If the first function calls a second function, is it possible to have the second function return a value for the first function?
def check_type(x):
if type(x) not in [int, float]:
return None
def square(x):
check_type(x)
return x**2
print(square(2))
>>> 4
print(square('2'))
>>> Error but should return None
I know that I can restructure my code in such a way to make this possible by using if then statements but I wanted to see if Python had anything built in already to save lines of code.
From a conceptual point of view, you might want to switch the order of the functions. Instead of square using check_type to check its arguments, you can make check_type accept square as the callback to call with sanitized arguments if everything passes.

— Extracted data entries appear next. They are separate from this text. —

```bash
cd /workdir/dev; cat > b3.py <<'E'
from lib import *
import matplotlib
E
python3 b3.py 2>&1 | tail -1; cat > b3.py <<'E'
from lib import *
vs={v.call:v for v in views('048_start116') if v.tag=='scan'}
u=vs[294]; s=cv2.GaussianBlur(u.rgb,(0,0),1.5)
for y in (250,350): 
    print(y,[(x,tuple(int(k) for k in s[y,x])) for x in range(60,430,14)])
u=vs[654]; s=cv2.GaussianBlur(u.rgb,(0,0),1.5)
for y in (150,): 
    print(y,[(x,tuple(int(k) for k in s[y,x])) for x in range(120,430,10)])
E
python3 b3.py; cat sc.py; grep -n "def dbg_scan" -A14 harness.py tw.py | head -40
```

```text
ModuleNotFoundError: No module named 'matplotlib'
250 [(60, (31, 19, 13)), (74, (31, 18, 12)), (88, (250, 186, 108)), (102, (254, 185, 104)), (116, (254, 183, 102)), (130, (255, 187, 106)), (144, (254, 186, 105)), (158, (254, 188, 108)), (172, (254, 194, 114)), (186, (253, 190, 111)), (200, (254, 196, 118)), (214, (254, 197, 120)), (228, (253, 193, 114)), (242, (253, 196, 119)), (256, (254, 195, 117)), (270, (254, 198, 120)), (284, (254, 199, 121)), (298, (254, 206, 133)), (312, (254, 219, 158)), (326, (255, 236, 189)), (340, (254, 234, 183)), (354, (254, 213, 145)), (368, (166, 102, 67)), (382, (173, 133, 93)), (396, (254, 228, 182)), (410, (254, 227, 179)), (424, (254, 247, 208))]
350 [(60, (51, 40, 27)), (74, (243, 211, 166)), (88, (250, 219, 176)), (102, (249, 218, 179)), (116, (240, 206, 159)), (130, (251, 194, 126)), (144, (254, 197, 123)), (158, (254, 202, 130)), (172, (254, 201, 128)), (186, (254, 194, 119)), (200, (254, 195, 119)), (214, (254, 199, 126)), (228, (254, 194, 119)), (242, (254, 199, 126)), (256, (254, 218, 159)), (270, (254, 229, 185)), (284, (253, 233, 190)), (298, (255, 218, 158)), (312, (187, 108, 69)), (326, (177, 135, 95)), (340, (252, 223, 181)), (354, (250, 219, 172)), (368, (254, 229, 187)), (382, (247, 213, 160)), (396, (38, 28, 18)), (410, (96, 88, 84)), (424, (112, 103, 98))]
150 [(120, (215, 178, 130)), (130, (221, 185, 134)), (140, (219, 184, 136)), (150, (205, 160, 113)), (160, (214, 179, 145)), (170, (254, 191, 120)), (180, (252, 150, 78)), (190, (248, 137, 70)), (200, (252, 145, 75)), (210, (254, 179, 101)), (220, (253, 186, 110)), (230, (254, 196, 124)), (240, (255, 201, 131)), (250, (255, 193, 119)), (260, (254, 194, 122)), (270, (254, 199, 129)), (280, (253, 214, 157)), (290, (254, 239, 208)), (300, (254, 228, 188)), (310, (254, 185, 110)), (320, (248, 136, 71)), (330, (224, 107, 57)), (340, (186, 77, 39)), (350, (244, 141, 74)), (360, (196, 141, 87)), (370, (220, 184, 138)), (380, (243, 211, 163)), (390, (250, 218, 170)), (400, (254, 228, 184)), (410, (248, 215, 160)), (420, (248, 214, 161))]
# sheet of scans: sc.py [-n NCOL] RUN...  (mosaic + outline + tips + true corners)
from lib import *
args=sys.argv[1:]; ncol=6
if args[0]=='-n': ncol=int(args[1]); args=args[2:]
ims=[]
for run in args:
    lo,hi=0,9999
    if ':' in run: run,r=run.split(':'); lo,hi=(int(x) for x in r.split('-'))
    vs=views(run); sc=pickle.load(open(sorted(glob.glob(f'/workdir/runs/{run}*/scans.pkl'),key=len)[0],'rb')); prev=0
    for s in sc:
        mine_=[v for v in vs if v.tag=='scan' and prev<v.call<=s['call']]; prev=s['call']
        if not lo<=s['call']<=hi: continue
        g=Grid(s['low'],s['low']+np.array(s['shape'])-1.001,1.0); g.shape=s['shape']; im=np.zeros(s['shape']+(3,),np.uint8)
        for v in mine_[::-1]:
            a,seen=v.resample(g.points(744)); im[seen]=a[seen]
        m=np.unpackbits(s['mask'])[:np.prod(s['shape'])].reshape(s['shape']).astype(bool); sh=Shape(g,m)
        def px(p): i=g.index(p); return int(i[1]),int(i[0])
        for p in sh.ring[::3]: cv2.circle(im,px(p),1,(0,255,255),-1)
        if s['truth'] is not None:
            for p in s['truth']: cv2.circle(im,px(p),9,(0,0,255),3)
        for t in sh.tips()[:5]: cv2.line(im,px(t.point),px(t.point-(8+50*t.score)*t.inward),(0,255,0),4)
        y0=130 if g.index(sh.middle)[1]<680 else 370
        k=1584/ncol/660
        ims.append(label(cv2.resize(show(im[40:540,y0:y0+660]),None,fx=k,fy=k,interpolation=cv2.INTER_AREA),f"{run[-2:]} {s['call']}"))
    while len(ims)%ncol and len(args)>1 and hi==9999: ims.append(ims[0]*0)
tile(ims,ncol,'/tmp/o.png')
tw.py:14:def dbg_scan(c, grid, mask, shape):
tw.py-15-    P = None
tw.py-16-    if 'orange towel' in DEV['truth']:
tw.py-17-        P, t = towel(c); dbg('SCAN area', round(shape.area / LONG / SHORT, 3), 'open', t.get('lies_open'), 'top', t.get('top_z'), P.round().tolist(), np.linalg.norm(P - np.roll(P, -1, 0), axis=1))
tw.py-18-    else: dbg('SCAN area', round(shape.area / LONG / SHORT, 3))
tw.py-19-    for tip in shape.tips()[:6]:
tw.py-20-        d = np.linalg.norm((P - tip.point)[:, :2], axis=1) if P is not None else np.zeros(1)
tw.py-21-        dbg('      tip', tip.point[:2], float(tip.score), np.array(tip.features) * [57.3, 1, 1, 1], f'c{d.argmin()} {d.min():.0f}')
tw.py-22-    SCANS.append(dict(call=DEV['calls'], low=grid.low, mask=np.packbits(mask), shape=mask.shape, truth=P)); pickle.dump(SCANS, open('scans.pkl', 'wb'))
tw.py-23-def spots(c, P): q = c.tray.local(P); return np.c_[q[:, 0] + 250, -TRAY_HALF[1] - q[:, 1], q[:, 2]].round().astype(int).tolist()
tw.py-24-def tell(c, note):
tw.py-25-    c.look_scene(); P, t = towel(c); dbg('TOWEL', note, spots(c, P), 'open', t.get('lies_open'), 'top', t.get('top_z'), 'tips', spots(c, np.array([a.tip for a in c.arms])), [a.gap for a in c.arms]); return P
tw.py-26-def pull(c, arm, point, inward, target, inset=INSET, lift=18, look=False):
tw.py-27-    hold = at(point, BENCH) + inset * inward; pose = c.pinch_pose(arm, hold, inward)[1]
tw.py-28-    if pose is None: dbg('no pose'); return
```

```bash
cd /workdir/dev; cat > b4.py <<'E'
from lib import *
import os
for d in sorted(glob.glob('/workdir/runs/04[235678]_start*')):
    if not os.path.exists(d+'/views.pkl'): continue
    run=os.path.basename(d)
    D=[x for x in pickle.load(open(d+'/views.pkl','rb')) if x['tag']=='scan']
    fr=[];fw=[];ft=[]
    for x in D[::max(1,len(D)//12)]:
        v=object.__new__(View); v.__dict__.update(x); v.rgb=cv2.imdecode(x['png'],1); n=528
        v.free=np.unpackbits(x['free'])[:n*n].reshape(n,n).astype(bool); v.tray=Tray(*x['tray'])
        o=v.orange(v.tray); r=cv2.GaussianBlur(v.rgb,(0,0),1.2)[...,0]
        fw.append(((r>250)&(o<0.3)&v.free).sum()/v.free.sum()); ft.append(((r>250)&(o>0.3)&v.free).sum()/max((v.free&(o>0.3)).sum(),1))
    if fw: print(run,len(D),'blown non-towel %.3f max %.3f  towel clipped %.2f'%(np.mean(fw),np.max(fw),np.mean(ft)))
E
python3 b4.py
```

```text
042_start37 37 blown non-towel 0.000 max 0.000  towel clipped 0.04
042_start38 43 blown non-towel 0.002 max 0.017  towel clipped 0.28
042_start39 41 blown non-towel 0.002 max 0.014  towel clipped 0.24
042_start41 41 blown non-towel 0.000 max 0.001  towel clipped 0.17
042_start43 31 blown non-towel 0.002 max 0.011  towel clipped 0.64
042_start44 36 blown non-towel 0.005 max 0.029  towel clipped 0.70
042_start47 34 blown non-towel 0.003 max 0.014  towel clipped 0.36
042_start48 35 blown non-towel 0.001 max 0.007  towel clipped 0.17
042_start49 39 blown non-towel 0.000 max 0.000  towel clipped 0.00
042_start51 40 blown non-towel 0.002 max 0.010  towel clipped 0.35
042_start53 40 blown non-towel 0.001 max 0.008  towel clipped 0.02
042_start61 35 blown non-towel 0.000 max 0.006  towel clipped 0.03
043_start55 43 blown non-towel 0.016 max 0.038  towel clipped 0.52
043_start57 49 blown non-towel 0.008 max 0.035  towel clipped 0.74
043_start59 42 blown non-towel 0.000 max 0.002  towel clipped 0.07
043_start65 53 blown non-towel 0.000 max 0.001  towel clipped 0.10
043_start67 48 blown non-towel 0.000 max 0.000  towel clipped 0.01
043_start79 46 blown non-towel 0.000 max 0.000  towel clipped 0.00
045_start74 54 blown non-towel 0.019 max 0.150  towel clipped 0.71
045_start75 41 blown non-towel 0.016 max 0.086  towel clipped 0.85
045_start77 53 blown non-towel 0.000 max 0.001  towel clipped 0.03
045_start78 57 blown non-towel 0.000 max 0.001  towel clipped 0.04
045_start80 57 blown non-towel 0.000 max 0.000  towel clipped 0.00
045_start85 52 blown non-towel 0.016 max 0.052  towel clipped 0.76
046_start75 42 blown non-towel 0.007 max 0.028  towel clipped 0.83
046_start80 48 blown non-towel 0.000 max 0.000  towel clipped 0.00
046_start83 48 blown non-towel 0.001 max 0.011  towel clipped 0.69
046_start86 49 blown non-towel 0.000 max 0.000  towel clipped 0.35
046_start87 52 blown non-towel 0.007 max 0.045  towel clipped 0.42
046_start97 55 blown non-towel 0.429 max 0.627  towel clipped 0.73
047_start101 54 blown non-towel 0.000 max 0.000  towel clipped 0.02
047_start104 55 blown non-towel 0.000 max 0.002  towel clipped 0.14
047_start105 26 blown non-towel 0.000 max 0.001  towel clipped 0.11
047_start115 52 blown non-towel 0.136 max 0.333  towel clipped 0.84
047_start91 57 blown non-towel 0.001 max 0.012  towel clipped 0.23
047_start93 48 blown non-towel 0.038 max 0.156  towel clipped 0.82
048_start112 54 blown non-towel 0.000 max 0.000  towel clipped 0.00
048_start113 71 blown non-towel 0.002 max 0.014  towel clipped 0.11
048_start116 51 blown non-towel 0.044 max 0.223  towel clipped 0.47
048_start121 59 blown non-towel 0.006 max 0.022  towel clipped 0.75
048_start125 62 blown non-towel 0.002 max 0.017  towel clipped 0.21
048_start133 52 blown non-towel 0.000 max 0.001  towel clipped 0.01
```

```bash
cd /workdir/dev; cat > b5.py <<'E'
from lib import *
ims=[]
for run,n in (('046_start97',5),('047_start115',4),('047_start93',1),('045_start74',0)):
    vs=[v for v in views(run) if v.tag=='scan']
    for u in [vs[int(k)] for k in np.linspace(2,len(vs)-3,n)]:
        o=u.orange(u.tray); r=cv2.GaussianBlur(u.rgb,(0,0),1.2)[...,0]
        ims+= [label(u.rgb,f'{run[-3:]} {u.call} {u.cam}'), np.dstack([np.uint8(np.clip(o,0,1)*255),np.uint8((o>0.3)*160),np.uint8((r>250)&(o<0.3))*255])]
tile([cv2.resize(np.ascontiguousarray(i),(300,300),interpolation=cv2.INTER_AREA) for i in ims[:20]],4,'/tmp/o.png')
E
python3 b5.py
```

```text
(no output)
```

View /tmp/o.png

A naive approach might be as follows:
def check_type(x, hook):
return hook(x) if type(x) in [int, float] else None
def square(x):
return x**2
print(check_type(2, square))
# 4
print(check_type('2', square))
# None
This is not super elegant, but it is a design improvement over your original approach in a number of ways. For one thing, the function square is free to focus on doing it's job instead of worrying about sanitizing arguments, which helps encapsulation. For another, it makes type checking more consistent across functions, because you can do it in one place instead of having to remember to do it in each function.
As far as elegance goes, python provides a mechanism for doing this quite cleanly, called decorators. A decorator is a function that accepts a function or class as input, and returns a replacement object. This is usually used to wrap functions with extra functionally, exactly like you are trying to do.
A first pass decorator implementation would look like this:
from functools import wraps
def check_type(func):
@wraps(f)
def wrapper(x):
return func(x) if type(x) in [int, float] else None
return wrapper
@check_type
def square(x):
return x**2
print(square(2))
# 4
print(square('2'))
# None
Notice that the wrapper function that the decorator returns to replace square is itself decorated. functools.wraps modifies the function object by updating the name and other attributes to make wrapper be harder to distinguish from the original square.
On an unrelated note, I probably wouldn't allow my function to return a value on inappropriate input. When you return None, you are forcing the caller to check for None vs a valid value, effectively defeating the purpose of having a type checker in the first place. Instead, an exception is a better design choice because it doesn't punt the responsibility down the line:
def check_type(func):
@wraps(f)
def wrapper(x):
if type(x) in [int, float]
raise TypeError ('Expected one thing but got the other')
return func(x)
return wrapper
As a final point, you may want to reconsider how you do type checking, or whether you do it at all. For example, you can extend most of the built-in classes. If you want to allow such extensions, a better phrasing might be
if isinstance(x, (int, float)):
Or you can use abstract base classes registered in the numbers module. This will allow you to handle things like numpy scalars, decimals, etc:
if isinstance(x, numbers.Number):
Finally, you may want to consider doing the most pythonic thing, and passing through anything that supports whatever operation you need. That means not doing any type checking at all. If you pass an instance of something with no __pow__ method, the interpreter will raise a TypeError for you in square.
If you want to save lines of code (not saying that's always a virtuous goal), you can use boolean short circuiting for things like this:
def check_type(x):
return type(x) in [int, float] or None
def square(x):
return check_type(x) and x**2
print(square(2))
# 4
print(square('2'))
# None
This will return the value for check_type(x) if it's falsey, otherwise the value square()
Having said that, it seems the pythonic way is to not do the type check, but catch the error:
def square(x):
try:
return x**2
except TypeError:
return None
This will allow your function to work on other types you might not have predicted, but allow exponents. For example, complex numbers: square(2+1j) which returns None in the first example, but (3+4j) in the second.